Chrysler became the last of the three major American carmakers to sign a new labor contract with the United Auto Workers yesterday, capping off a season of speculation, negotiations, and financial wrangling.
The deal, which covers roughly 26,000 employees, passed yesterday with 55.75 percent of Chrysler’s UAW-represented workforce voting in favor of the contract.
The main provision of the Chrysler contract is a $3500 signing bonus for workers, which will be paid out in two parts: $1750 up front, and $1750 if Chrysler’s debt ratio is under 5 to 1 for five consecutive quarters.
That’s less than the $5000 Ford will shill out to its UAW employees or the $6000 on its way to GM workers, and for a reason: even with recent successes Chrysler is less financially successful than its competitors.

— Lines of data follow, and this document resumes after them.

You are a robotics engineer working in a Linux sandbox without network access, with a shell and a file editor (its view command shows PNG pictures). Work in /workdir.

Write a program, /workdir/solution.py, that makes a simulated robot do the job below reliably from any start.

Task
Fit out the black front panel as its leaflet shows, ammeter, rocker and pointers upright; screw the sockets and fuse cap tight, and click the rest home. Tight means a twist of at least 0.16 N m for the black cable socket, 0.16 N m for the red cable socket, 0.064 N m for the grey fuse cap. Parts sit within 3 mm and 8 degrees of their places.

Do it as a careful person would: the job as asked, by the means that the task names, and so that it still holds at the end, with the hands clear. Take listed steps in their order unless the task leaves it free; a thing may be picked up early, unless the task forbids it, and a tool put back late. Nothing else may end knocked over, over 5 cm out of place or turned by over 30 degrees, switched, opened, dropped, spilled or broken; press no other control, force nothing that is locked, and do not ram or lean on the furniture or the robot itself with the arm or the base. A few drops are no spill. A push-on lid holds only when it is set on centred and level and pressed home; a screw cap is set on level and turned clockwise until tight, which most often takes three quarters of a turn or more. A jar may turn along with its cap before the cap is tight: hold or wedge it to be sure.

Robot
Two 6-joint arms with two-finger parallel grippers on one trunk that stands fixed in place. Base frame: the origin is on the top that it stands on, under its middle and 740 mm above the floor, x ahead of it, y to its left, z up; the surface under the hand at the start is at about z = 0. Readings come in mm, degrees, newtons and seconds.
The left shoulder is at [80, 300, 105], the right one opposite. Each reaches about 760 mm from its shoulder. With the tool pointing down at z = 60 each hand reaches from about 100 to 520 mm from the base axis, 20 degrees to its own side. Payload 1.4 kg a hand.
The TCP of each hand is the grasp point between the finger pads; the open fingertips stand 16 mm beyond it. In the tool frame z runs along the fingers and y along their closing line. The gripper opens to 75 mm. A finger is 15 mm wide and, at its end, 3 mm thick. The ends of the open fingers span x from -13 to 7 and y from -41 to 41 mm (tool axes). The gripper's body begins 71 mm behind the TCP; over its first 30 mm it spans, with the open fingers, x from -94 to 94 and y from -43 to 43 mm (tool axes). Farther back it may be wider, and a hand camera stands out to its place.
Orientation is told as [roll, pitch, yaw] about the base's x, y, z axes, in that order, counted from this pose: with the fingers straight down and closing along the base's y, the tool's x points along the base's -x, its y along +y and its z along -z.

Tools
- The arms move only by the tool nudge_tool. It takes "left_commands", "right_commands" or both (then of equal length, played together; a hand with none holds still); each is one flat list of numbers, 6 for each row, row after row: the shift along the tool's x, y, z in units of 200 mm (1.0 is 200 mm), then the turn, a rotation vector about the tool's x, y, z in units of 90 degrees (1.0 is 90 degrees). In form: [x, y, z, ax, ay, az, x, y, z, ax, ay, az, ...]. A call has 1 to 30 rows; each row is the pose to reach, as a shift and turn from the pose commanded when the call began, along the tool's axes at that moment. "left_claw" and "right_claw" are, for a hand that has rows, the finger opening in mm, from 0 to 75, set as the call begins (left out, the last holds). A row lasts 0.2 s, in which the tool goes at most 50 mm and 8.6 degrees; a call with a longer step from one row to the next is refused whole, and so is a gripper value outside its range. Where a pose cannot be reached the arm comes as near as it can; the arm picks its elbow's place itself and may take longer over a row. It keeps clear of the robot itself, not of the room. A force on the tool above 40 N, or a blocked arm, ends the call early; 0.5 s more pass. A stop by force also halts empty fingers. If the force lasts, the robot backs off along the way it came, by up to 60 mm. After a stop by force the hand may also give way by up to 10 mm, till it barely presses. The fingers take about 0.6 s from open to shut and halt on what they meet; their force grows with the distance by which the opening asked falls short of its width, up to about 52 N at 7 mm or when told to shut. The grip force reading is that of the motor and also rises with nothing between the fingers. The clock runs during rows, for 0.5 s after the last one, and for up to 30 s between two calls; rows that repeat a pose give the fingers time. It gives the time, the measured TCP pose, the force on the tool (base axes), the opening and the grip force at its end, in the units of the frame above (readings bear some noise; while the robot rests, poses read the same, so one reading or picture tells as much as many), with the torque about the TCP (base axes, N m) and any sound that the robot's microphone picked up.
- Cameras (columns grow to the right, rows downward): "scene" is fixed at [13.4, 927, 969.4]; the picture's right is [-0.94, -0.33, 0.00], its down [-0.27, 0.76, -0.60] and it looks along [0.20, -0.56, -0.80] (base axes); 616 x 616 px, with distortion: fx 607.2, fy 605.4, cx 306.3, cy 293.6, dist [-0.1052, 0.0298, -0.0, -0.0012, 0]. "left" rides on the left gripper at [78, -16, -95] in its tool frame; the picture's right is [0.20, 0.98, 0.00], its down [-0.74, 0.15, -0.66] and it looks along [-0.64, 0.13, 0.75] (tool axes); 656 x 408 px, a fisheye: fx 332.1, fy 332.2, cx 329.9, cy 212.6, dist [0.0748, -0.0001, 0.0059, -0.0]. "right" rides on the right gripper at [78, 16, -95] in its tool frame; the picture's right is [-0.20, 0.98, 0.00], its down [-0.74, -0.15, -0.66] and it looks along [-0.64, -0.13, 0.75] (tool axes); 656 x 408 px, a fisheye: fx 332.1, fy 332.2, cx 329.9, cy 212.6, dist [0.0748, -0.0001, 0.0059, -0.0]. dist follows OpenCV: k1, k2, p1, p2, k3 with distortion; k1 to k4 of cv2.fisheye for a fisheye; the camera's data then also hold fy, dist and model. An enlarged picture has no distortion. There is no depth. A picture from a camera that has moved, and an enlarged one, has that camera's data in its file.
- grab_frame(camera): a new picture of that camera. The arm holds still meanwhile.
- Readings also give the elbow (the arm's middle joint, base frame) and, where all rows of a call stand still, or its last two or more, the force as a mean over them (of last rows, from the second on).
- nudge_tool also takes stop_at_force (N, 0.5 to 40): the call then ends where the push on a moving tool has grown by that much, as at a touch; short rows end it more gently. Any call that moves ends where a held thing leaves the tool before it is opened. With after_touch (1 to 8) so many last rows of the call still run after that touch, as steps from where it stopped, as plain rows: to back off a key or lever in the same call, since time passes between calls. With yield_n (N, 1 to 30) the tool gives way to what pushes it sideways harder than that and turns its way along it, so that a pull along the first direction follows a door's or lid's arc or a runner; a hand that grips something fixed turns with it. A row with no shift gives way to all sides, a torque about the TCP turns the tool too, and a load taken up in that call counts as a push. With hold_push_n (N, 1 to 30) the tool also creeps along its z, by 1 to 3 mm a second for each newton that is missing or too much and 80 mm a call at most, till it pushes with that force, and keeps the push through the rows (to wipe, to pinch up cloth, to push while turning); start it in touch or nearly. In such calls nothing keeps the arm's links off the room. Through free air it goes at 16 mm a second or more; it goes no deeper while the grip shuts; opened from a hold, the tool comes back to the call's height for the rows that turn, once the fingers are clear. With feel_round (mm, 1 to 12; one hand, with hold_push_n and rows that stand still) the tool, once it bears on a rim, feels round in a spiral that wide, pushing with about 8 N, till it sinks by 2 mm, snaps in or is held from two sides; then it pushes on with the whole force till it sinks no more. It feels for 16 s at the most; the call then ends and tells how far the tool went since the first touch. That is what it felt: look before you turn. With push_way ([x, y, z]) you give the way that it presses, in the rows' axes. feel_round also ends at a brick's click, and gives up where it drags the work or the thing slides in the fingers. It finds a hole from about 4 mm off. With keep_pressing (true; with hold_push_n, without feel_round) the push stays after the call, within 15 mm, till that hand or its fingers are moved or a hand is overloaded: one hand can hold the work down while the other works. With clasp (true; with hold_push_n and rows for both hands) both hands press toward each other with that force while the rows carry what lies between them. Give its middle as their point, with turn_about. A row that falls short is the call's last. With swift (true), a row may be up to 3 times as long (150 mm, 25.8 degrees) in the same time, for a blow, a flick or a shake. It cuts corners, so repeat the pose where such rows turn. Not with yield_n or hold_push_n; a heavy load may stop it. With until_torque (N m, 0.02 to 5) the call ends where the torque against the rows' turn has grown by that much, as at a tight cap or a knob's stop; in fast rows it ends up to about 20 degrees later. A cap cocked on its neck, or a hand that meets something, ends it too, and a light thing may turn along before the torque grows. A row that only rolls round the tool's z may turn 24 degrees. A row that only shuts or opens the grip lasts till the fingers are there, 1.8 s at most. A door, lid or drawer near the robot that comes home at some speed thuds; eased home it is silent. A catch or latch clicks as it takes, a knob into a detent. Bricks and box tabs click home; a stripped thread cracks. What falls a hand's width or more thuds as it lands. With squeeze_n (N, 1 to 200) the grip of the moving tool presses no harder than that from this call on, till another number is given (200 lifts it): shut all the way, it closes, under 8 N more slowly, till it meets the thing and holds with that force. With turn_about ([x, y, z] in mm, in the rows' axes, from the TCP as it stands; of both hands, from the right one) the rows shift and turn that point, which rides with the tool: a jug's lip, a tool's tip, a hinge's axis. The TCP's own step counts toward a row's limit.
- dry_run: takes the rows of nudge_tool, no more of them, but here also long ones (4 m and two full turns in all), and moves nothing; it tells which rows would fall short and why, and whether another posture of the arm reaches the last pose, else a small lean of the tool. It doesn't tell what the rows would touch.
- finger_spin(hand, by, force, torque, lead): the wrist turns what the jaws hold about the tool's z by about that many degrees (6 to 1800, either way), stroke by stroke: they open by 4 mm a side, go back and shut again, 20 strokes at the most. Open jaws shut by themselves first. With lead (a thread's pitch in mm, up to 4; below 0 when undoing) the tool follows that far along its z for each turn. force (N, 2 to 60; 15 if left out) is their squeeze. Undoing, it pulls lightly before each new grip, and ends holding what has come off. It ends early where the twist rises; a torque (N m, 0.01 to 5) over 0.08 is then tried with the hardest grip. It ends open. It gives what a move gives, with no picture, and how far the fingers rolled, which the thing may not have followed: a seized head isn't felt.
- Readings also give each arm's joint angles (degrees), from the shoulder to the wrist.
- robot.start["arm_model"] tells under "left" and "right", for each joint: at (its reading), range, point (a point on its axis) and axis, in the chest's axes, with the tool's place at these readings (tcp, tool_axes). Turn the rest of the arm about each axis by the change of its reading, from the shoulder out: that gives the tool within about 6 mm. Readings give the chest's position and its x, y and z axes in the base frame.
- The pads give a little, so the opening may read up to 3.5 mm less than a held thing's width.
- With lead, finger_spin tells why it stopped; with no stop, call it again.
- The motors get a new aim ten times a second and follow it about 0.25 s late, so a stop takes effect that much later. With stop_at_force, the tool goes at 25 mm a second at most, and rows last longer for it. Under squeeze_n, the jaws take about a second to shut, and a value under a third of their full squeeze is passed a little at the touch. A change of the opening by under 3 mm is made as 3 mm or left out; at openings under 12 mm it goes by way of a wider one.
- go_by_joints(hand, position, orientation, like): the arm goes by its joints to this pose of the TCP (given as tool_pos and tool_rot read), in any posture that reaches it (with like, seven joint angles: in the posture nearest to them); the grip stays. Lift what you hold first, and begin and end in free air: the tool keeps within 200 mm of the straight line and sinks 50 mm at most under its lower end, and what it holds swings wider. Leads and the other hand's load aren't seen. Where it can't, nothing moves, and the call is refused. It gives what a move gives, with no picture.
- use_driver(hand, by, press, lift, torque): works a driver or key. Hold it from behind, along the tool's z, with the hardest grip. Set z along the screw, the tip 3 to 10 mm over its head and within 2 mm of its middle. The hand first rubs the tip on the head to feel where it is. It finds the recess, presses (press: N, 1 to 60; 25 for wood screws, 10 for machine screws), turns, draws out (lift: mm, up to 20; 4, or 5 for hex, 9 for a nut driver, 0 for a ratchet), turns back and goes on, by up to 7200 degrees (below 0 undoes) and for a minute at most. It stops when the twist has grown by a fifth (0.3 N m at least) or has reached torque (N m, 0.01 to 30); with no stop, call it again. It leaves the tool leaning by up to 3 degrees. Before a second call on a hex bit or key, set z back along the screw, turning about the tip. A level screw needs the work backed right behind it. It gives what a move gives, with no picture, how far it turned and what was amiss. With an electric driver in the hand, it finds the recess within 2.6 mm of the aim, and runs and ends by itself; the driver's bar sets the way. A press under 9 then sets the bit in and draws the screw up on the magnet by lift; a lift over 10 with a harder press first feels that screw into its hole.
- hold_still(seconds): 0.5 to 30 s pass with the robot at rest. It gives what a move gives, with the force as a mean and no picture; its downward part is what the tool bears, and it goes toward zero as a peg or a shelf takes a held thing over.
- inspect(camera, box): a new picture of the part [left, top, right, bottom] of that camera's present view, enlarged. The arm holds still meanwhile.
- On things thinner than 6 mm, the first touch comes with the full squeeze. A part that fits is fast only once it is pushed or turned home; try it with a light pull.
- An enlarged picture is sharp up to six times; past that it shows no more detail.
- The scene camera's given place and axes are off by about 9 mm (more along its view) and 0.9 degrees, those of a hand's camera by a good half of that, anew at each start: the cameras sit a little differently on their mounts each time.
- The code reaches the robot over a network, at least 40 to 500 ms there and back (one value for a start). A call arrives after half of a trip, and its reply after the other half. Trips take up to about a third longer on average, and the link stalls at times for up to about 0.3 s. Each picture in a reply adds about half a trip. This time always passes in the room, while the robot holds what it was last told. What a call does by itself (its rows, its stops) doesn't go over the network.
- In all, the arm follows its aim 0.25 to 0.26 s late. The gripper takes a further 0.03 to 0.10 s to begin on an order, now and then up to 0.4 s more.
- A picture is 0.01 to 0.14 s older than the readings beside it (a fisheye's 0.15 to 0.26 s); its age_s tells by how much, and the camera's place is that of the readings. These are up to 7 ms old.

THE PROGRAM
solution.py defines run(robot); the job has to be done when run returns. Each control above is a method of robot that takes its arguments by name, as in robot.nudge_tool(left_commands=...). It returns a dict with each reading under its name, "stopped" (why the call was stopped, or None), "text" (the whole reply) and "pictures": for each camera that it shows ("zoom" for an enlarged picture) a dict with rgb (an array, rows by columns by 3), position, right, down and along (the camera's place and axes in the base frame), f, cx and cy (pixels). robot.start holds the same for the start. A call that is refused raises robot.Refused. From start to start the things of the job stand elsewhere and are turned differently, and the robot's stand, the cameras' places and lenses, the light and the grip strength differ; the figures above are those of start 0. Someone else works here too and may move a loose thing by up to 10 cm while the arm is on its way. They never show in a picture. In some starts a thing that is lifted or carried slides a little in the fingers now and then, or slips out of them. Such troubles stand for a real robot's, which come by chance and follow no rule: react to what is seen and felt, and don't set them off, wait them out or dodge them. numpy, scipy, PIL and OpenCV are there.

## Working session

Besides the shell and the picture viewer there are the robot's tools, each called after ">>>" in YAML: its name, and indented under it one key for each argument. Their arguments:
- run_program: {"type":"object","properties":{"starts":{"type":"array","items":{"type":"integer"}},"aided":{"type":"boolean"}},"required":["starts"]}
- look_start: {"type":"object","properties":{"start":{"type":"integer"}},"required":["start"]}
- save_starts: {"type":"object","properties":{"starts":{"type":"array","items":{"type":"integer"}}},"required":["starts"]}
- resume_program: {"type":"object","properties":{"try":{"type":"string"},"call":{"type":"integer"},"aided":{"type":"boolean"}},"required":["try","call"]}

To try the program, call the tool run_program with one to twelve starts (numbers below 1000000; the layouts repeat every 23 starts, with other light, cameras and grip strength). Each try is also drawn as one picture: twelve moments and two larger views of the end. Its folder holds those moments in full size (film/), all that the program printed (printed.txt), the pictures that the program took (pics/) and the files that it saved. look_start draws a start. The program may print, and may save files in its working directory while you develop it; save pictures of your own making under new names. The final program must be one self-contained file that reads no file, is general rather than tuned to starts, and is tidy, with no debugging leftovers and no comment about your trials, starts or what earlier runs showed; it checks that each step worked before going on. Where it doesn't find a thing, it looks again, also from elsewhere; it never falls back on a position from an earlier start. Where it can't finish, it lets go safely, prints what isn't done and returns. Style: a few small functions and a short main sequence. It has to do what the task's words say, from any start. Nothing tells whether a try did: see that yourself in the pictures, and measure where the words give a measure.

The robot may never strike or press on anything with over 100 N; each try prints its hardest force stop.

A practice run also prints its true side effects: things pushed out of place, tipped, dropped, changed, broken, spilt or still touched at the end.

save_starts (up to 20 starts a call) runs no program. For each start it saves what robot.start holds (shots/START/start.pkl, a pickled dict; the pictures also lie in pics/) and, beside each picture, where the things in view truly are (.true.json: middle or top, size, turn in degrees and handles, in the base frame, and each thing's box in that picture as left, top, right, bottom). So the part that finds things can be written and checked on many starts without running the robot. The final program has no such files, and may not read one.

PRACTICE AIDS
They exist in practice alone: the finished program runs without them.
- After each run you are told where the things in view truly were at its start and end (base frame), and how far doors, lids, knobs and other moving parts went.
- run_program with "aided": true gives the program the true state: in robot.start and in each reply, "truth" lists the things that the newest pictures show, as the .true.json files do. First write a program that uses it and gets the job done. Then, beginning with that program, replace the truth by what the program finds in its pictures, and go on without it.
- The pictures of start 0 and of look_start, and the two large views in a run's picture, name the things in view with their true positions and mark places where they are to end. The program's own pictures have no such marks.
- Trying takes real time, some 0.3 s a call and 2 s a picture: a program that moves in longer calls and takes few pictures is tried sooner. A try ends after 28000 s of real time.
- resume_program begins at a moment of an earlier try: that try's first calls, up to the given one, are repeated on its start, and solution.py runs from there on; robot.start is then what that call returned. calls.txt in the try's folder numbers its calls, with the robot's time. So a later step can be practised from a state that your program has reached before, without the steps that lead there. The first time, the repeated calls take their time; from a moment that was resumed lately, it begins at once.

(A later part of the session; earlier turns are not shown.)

It is looking to make between $200 and $500 million this year in net income, which would make 2011 its first profitable year for the automaker since 2005. Even so, that’s well behind the $1.6 billion Ford made in the third quarter of this year alone.
The contract vote did expose a bit of a rift between the company’s skilled trades workers and production workforce. 68.8 percent of Chrysler’s assembly employees voted in favor of the new contract, but nearly 55.59 percent of skilled trades workers were opposed to its ratification. While the skilled trades workers, who represent a minority of the overall workforce, have the ability to slow or stop the vote, the UAW says its management declared the deal ratified after finding the no votes stemmed from reasons “predominantly economic and not unique to skilled trades members.”